Annie Cannon-Brookes dan Mike Cannon-Brookes di saat-saat yang lebih bahagia
Pasangan ini menikah pada tahun 2010 dan kemudian memiliki empat anak bersama sebelum perceraian mereka
Namun pada bulan menjelang hasil tersebut, ia terus menjual sekitar 7 665 lembar saham sehari, dengan harga berkisar antara US$ 161, 11 per saham pada 8 Januari hingga US$ 105, 14 pada 4 Februari.
‘Saya yakin AI sangat bagus untuk Atlassian. Yang online forum menganggap perangkat lunak sudah mati,’ kata Cannon-Brookes kepada pemegang saham.
‘Dalam lingkungan ini nampaknya kebisingan membanjiri sinyal, nuansa hilang.
‘AI adalah teknologi paling penting di generasi kita.
‘Dan Anda pernah mendengar saya mengatakan AI adalah hal terbaik yang terjadi pada Atlassian. Pada saat yang sama Anda mungkin pernah mendengar banyak orang mengatakan SaaS (perangkat lunak sebagai layanan) sudah berakhir, dan perangkat lunak sudah mati.
‘Saya ingin mengambil kesempatan ini untuk berbagi beberapa pemikiran tentang mengapa AI sangat berguna bagi Atlassian … Bagi kebanyakan orang, AI menjadi sangat berharga ketika muncul dalam alur kerja, proses bisnis, dan aplikasi tempat mereka menjalankan bisnis, atau memilih untuk menjalankan bisnis mereka, dan itulah yang kami lakukan saat ini.’
Dengan merosotnya harga sahamnya, Atlassian telah menghentikan perekrutan untuk berbagai peran teknik, dengan beberapa kandidat mengatakan tawaran telah ditarik dan yang lain mengklaim komunikasi terhenti sepenuhnya.

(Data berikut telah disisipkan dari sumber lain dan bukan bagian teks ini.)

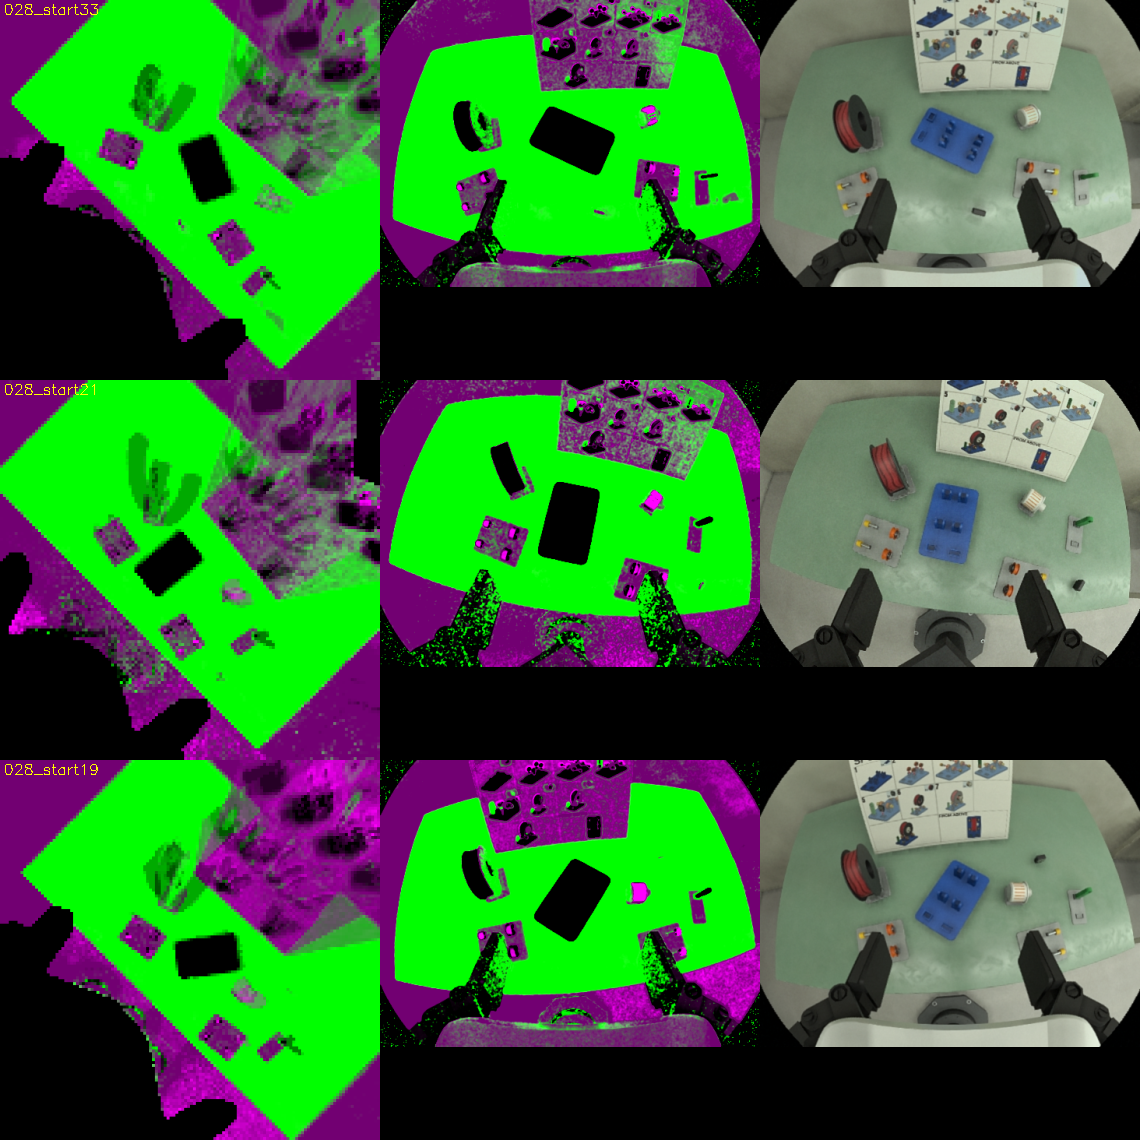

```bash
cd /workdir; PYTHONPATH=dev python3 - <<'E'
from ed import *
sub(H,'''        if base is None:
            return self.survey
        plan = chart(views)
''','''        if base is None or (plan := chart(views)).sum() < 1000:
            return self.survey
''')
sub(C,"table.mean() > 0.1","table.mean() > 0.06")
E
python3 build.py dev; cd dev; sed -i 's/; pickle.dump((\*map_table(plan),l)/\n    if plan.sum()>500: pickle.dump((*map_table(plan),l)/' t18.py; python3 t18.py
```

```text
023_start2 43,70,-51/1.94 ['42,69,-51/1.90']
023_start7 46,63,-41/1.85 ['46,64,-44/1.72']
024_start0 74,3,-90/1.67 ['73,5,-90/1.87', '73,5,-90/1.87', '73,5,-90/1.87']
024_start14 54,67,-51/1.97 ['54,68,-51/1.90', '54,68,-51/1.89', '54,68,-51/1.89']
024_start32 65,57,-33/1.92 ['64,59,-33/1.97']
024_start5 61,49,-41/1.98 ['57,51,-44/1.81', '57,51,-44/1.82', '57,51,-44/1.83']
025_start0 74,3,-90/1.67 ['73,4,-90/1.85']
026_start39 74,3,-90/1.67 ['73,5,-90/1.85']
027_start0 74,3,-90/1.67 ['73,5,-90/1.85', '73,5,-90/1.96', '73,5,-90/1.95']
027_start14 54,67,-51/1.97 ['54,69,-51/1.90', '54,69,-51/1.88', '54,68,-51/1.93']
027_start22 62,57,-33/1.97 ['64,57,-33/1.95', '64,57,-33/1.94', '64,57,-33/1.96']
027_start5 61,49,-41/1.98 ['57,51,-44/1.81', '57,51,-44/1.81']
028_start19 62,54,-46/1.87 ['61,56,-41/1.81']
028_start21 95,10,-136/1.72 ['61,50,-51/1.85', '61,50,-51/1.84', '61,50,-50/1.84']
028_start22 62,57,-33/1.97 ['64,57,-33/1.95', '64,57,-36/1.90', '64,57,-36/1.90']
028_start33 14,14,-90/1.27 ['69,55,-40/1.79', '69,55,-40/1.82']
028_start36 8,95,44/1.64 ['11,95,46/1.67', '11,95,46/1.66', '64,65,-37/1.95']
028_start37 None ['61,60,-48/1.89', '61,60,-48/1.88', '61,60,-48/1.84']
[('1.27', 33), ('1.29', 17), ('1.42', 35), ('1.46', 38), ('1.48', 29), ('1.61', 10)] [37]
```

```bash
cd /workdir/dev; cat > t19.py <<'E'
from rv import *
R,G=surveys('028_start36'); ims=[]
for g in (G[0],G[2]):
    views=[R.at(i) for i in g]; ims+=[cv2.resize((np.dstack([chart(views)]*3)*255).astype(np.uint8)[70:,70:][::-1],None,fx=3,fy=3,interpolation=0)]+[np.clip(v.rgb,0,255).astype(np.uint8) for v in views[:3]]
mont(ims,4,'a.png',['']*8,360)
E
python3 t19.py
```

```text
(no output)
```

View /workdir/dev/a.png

‘Mendapat tawaran (rekayasa)… Setelah tiga minggu terdiam, saya akhirnya mengirim pesan kepada manajer perekrutan di LinkedIn. Mereka mengatakan kepada saya bahwa ini adalah pembekuan perekrutan,’ salah satu orang memposting di {forum|online forum|discussion forum} karyawan Blind.
‘Sama, wawancara saya dalam 6 jam baru saja dibatalkan dan yang diberitahukan kepada saya hanyalah posisi tersebut tidak tersedia lagi. Sangat membuat frustrasi karena saya telah melakukan persiapan selama berminggu-minggu,’ tulis postingan lain dari minggu lalu.
Meskipun mempekerjakan lebih dari 12 000 orang di seluruh dunia, situs karier Atlassian kini hanya mencantumkan 40 lowongan penjualan dan sekitar selusin peran untuk pekerja magang dan lulusan.